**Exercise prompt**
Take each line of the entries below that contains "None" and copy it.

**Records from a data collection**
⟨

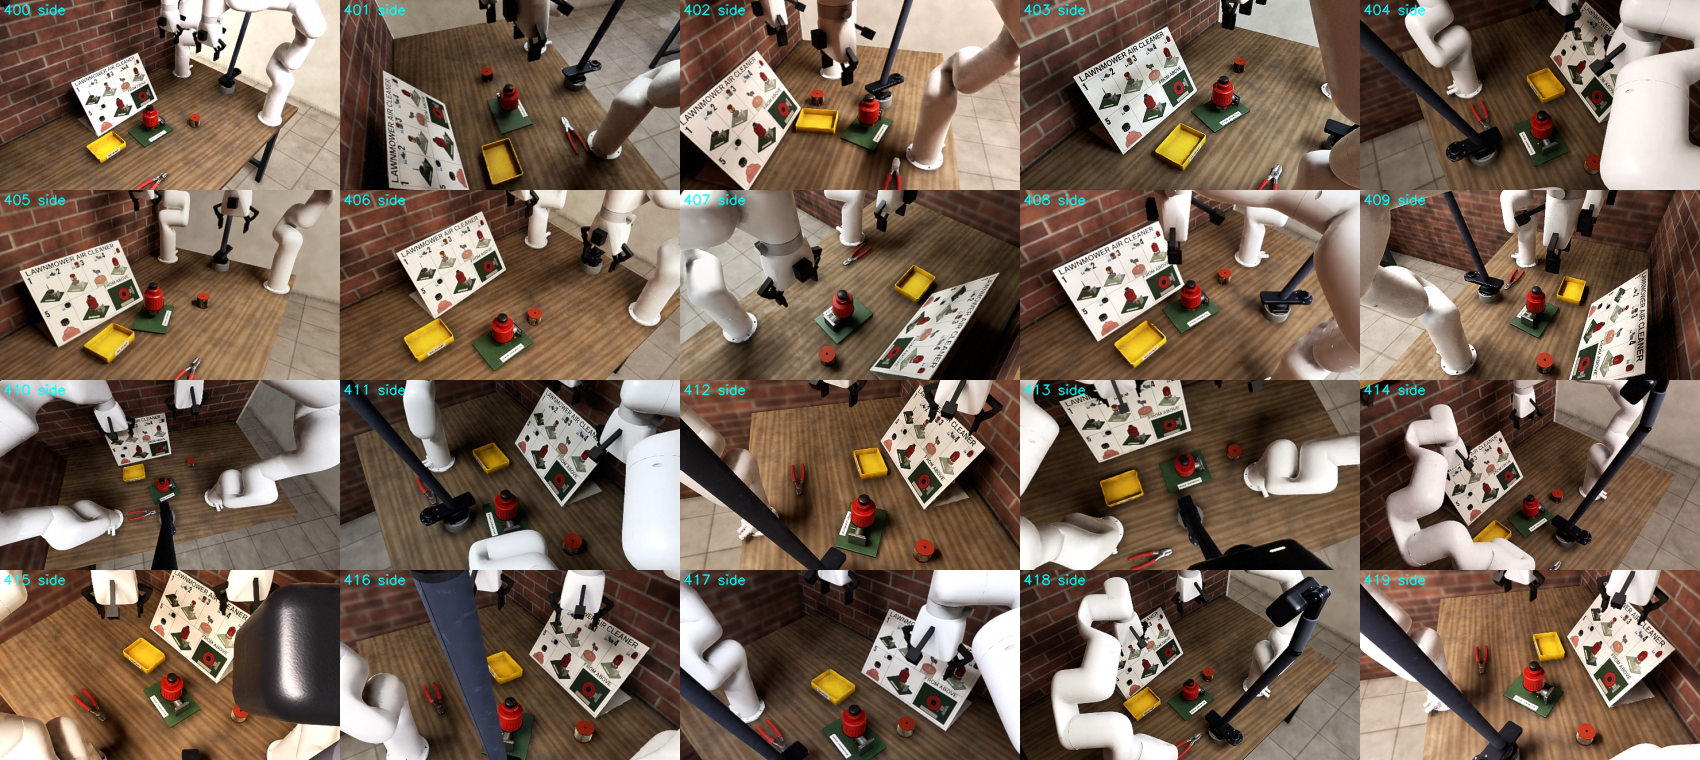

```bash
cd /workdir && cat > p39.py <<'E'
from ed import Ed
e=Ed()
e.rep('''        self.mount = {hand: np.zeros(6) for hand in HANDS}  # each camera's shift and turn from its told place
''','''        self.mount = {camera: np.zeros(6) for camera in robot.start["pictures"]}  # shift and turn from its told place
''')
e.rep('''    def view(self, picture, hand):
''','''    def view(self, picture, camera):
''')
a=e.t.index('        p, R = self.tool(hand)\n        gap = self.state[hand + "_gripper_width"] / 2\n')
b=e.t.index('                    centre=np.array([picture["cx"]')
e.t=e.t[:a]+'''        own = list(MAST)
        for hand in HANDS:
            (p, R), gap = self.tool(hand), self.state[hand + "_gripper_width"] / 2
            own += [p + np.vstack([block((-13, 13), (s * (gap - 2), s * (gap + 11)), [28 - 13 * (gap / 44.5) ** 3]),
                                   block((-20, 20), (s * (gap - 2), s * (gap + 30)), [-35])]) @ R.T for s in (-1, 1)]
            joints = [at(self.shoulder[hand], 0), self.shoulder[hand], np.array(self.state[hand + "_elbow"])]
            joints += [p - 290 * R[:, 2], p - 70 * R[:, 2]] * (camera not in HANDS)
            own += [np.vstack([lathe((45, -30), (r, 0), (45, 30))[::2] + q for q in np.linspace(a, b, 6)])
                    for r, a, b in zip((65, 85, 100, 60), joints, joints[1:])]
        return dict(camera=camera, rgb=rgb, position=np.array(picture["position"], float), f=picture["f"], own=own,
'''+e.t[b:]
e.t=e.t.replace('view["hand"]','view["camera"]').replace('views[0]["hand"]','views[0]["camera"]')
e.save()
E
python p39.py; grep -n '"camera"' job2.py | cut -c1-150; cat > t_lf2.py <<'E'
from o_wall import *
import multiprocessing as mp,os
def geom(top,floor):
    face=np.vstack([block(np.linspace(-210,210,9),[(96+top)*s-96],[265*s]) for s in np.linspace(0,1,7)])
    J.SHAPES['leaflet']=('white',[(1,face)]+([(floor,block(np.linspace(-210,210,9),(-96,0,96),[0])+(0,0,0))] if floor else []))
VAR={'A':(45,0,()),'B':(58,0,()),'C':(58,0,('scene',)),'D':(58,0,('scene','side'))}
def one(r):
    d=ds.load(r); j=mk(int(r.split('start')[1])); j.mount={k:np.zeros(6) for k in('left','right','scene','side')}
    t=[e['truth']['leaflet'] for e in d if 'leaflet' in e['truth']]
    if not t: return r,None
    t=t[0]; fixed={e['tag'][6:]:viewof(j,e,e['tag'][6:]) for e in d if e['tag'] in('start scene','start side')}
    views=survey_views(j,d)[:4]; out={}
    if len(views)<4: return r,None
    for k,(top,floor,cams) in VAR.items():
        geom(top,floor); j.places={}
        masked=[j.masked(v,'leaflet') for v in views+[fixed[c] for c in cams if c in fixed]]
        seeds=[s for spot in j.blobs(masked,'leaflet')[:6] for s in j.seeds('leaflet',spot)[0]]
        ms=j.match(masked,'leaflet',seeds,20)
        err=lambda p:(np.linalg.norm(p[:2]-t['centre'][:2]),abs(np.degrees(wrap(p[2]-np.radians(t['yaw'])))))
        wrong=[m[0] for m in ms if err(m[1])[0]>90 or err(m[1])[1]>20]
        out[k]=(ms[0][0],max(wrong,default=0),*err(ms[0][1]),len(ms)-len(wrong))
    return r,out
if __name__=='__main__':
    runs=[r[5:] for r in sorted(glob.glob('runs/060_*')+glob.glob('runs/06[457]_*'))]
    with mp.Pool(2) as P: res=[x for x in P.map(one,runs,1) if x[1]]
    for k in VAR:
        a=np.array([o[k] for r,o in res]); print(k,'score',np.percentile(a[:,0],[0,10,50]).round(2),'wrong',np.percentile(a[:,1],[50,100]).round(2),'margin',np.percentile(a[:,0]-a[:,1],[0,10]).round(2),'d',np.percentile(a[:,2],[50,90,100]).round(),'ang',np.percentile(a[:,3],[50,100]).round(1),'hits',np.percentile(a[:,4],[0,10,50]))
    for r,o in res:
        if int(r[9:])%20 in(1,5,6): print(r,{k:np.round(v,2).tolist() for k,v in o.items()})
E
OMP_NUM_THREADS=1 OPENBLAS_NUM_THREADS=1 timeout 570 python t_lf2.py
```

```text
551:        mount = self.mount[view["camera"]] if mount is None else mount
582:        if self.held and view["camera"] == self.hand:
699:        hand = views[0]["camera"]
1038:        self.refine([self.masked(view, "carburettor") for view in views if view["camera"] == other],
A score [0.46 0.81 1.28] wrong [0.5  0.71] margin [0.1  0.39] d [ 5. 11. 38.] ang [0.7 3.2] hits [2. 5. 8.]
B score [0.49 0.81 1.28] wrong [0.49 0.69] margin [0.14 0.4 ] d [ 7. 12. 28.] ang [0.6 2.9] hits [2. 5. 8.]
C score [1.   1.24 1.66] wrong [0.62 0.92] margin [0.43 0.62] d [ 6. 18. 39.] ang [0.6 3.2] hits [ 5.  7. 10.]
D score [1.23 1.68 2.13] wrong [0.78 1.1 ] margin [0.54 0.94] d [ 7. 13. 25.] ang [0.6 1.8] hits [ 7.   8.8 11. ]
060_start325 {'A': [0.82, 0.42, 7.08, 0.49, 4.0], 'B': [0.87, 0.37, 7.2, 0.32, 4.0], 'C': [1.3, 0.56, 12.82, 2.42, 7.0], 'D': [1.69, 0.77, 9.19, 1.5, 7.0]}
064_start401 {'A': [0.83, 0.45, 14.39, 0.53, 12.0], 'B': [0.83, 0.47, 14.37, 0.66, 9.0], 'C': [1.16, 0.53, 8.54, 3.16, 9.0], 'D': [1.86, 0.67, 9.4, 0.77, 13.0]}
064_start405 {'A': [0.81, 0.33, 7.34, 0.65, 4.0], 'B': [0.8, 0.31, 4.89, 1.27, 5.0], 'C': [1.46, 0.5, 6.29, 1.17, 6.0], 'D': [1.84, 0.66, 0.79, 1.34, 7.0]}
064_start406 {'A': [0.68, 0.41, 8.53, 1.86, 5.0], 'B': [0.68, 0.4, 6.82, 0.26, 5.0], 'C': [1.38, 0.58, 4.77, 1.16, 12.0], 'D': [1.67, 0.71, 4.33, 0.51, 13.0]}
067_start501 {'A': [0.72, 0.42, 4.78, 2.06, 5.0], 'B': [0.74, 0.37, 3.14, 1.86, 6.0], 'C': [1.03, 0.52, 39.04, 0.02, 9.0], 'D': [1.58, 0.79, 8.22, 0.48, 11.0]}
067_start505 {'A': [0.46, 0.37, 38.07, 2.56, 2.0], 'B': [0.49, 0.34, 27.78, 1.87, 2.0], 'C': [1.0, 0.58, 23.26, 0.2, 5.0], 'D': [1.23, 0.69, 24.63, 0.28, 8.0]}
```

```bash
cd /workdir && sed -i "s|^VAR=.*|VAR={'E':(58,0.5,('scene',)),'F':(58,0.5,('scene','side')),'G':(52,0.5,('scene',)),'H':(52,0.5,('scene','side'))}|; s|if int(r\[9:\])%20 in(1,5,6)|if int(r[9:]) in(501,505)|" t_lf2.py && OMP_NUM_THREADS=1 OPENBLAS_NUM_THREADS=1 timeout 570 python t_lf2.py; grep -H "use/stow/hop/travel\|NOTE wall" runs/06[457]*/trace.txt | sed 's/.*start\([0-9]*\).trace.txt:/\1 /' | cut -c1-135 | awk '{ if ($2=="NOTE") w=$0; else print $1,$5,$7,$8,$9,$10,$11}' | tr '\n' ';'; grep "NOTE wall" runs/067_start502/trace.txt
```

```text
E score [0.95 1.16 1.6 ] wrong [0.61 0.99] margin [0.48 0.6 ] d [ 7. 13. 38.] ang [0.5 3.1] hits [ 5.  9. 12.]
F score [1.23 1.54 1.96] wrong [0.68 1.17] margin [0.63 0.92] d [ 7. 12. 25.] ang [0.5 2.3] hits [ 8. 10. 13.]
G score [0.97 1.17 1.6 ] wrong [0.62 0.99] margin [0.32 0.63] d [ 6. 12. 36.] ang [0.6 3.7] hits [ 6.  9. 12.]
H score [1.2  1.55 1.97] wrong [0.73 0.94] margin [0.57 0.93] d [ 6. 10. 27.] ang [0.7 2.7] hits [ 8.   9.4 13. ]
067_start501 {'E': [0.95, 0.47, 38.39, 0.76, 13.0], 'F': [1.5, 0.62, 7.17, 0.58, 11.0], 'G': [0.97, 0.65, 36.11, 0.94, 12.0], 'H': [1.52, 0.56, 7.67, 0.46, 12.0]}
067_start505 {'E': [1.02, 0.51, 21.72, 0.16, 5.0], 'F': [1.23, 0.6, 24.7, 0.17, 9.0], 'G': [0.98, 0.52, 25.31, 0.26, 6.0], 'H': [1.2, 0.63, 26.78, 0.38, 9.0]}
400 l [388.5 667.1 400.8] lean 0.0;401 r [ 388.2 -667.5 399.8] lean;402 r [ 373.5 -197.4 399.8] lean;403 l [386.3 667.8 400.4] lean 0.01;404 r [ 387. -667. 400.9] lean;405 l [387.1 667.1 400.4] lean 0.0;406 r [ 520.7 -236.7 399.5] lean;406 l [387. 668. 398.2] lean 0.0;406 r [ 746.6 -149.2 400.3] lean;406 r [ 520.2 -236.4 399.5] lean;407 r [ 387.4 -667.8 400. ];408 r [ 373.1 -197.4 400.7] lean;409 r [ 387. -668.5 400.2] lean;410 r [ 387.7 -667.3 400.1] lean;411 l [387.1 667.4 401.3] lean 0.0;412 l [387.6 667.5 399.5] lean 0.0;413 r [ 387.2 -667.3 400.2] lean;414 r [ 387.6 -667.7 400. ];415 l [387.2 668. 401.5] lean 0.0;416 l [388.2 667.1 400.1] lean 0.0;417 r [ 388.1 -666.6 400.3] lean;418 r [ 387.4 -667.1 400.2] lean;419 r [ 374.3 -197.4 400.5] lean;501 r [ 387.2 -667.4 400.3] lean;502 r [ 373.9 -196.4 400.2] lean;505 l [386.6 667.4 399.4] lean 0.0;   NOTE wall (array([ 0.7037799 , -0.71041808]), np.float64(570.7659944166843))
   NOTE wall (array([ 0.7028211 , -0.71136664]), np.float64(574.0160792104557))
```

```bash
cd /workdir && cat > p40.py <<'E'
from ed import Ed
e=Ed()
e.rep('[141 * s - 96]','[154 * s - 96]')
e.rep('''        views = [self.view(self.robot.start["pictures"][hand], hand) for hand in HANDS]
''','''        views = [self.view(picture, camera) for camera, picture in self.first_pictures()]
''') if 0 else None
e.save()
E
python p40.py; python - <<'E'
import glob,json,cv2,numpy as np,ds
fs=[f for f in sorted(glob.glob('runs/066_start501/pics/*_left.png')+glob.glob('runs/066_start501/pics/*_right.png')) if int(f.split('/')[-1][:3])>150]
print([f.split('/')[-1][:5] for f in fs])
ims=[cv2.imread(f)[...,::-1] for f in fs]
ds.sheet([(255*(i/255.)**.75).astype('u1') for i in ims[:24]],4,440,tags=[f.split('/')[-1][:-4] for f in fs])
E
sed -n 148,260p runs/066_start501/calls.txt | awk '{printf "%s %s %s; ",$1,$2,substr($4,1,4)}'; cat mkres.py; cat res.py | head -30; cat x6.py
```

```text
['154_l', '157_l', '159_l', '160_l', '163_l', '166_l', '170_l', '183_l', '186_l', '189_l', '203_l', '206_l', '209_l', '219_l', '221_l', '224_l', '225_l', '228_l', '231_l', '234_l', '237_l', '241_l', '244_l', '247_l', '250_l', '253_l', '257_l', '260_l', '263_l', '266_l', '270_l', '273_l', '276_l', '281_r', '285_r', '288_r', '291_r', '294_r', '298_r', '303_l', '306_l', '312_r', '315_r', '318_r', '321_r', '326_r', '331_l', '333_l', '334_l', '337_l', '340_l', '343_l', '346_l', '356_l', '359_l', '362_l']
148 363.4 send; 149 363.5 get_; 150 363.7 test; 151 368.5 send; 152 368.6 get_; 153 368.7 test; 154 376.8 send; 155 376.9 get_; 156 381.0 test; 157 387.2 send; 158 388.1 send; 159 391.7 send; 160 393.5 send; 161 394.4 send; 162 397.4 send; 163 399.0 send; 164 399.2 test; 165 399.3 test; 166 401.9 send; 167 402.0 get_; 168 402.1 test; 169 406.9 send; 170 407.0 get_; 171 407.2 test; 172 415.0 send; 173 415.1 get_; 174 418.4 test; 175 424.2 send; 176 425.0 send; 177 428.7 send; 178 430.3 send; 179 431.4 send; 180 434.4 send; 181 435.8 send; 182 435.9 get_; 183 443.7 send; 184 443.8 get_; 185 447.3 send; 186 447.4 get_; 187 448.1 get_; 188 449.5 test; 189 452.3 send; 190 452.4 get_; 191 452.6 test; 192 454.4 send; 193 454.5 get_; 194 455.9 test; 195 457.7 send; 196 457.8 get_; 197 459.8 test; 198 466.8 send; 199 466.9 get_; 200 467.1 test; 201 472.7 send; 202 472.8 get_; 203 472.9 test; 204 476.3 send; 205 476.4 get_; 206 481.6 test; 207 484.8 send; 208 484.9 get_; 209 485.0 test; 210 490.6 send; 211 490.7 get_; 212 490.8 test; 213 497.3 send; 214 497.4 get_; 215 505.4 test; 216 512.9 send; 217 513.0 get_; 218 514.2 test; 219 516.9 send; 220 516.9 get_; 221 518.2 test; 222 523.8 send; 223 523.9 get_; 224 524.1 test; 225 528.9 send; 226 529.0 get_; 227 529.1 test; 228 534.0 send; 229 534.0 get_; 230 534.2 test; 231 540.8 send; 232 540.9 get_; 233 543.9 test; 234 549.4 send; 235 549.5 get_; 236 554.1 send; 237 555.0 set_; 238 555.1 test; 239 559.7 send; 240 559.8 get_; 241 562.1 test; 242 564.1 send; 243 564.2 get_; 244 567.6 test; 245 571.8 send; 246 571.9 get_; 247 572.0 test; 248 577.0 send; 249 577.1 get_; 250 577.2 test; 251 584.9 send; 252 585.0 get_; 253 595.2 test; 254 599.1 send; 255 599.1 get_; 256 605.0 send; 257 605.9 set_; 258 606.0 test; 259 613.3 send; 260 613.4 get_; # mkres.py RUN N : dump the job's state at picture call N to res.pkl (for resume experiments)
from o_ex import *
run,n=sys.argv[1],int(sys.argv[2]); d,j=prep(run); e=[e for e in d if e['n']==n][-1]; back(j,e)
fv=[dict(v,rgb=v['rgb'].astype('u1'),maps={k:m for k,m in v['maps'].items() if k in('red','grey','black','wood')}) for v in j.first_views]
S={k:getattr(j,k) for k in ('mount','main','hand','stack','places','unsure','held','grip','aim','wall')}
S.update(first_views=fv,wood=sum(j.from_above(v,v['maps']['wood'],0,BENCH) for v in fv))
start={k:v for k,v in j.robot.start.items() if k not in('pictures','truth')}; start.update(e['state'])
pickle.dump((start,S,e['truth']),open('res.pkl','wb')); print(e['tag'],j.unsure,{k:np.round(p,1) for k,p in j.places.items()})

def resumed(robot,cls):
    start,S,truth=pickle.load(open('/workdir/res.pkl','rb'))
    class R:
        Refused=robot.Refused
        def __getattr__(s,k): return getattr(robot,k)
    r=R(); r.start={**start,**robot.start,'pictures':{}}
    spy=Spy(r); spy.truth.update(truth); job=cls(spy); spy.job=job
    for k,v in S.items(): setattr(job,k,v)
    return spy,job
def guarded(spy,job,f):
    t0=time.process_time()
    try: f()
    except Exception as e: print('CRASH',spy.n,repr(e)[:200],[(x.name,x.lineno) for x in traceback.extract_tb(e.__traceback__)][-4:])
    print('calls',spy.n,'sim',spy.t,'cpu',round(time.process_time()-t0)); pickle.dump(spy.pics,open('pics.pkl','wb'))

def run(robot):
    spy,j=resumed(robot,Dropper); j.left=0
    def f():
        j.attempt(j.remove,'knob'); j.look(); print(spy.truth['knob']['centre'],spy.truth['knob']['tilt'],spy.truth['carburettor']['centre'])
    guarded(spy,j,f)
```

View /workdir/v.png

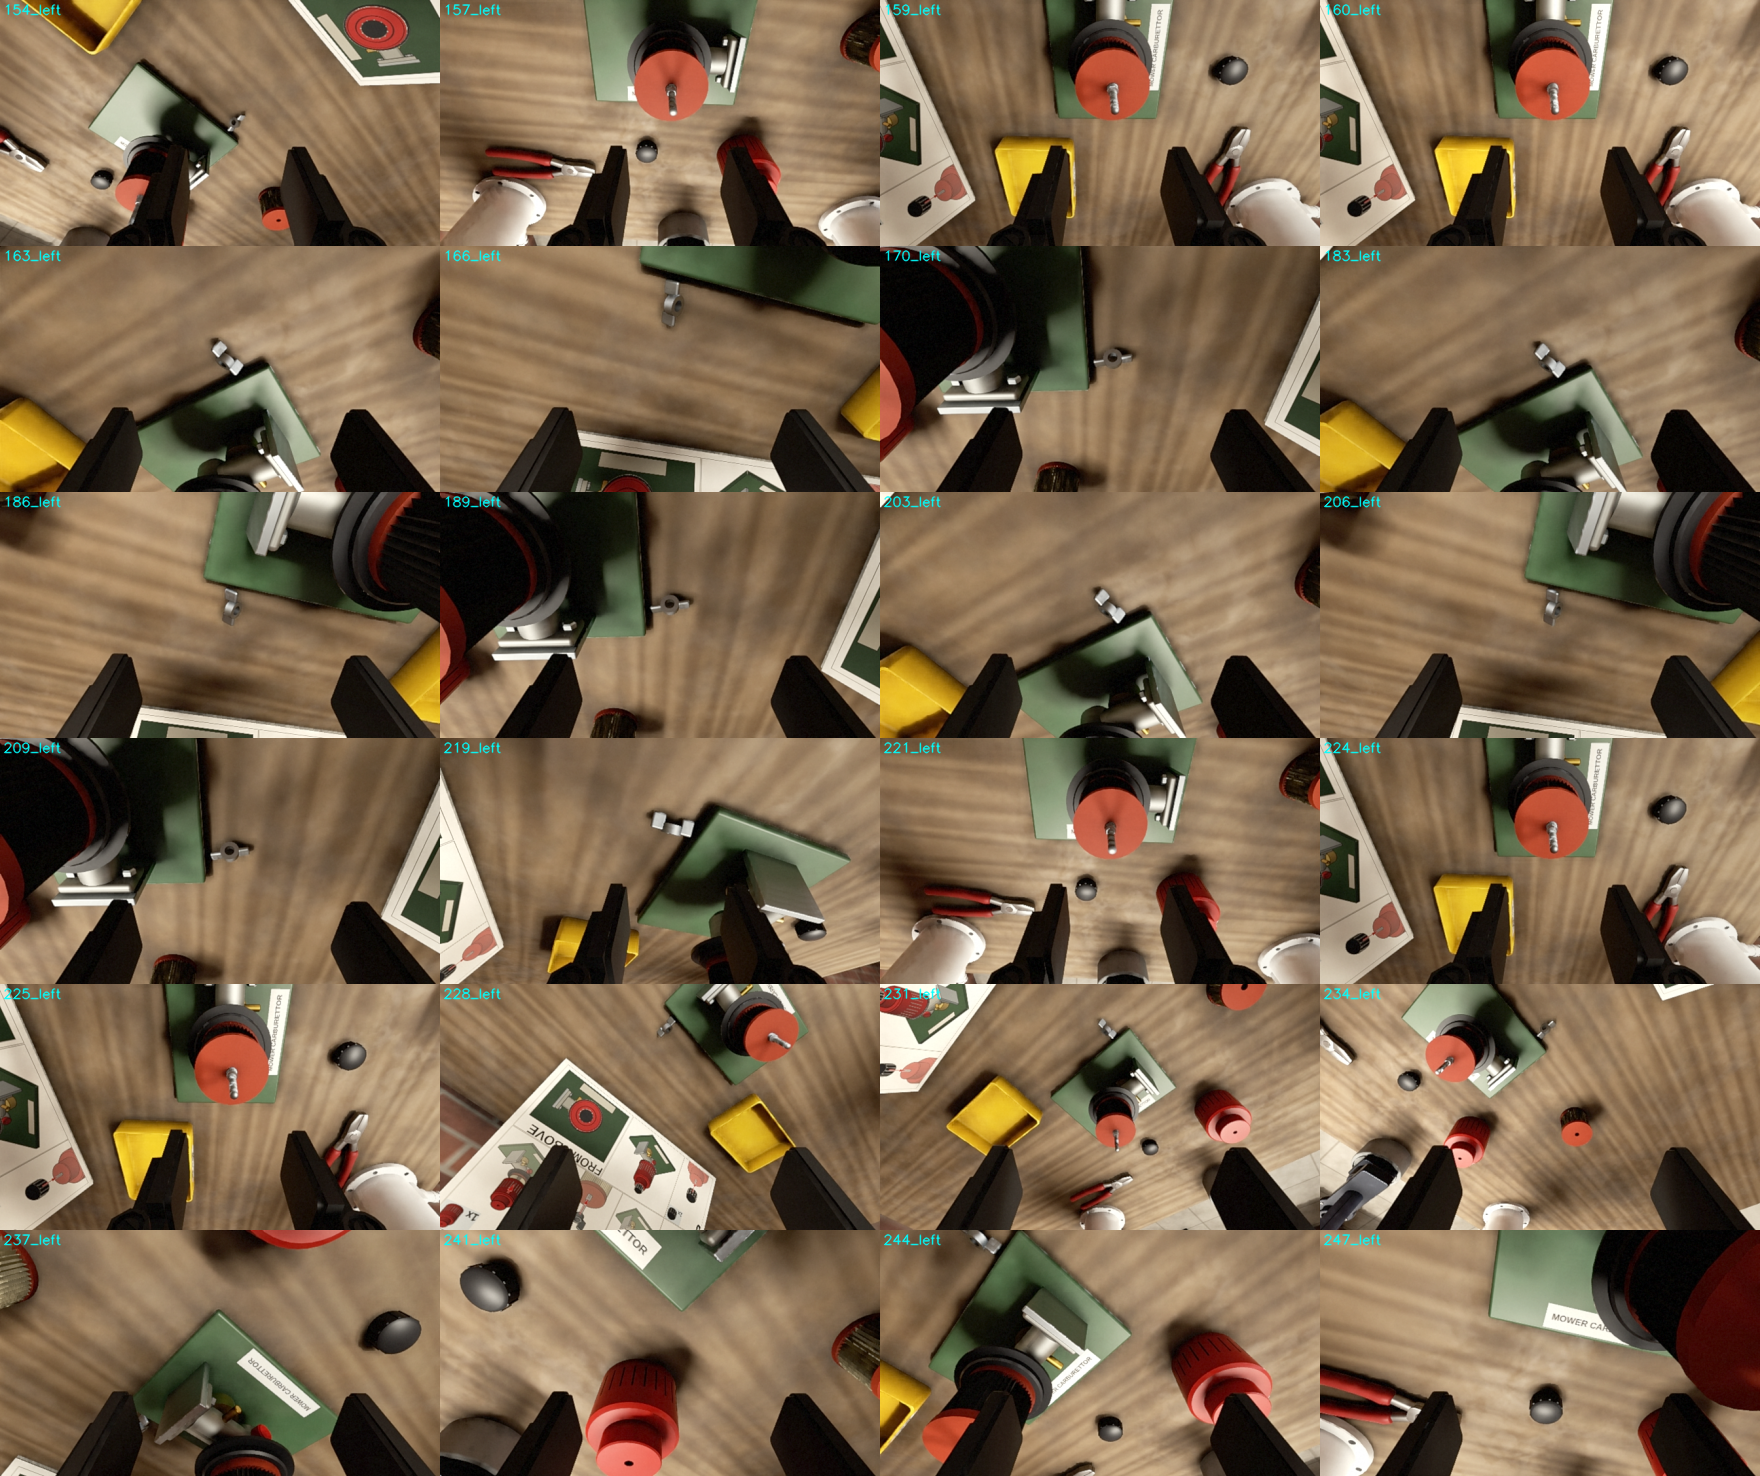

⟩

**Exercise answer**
    if not t: return r,None
    if len(views)<4: return r,None
551:        mount = self.mount[view["camera"]] if mount is None else mount
''') if 0 else None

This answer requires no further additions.